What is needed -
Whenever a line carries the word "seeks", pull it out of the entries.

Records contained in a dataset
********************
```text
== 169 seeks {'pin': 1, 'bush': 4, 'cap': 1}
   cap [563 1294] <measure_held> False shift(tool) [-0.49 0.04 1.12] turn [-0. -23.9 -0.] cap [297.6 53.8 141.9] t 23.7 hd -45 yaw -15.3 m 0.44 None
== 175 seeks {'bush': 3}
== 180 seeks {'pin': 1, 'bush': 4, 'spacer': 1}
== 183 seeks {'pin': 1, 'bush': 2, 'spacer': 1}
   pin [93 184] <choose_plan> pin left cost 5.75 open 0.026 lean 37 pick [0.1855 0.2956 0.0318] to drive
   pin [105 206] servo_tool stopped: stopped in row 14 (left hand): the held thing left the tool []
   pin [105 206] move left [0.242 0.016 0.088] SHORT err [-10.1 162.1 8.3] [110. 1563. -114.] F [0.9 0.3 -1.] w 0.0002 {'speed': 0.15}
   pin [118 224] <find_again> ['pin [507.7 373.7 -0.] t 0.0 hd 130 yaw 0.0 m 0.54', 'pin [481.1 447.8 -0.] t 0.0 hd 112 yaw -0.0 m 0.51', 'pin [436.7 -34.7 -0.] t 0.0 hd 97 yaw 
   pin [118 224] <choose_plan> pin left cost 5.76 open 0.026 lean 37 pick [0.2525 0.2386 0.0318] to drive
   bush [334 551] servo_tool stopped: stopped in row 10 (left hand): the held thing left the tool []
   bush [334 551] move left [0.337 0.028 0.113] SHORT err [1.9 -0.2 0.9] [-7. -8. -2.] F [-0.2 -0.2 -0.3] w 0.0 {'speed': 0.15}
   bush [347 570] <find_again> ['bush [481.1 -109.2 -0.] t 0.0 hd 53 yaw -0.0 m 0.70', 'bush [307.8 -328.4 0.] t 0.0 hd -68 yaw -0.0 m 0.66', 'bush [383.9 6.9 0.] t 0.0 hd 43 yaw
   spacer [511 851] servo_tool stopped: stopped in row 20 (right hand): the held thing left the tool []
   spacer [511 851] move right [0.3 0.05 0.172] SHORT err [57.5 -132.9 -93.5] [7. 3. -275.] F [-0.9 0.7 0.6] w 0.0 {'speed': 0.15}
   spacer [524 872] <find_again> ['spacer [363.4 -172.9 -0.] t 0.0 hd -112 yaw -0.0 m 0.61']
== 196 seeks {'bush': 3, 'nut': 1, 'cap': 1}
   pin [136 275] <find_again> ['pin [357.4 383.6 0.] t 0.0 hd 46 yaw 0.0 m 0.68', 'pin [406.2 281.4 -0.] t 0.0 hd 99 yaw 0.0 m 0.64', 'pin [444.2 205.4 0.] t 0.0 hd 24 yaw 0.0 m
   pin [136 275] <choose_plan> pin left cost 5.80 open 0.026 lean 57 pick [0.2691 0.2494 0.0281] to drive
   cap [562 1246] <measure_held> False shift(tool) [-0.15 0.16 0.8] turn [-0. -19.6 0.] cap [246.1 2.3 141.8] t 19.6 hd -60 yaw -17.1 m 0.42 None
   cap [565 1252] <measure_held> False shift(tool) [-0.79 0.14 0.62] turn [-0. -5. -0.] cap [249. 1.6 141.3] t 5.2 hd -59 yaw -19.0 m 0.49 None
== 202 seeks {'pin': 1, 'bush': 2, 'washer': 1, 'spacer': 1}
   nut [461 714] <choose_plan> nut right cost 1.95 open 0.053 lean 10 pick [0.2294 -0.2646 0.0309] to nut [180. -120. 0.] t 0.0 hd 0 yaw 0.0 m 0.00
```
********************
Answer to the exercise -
== 169 seeks {'pin': 1, 'bush': 4, 'cap': 1}
== 175 seeks {'bush': 3}
== 180 seeks {'pin': 1, 'bush': 4, 'spacer': 1}
== 183 seeks {'pin': 1, 'bush': 2, 'spacer': 1}
== 196 seeks {'bush': 3, 'nut': 1, 'cap': 1}
== 202 seeks {'pin': 1, 'bush': 2, 'washer': 1, 'spacer': 1}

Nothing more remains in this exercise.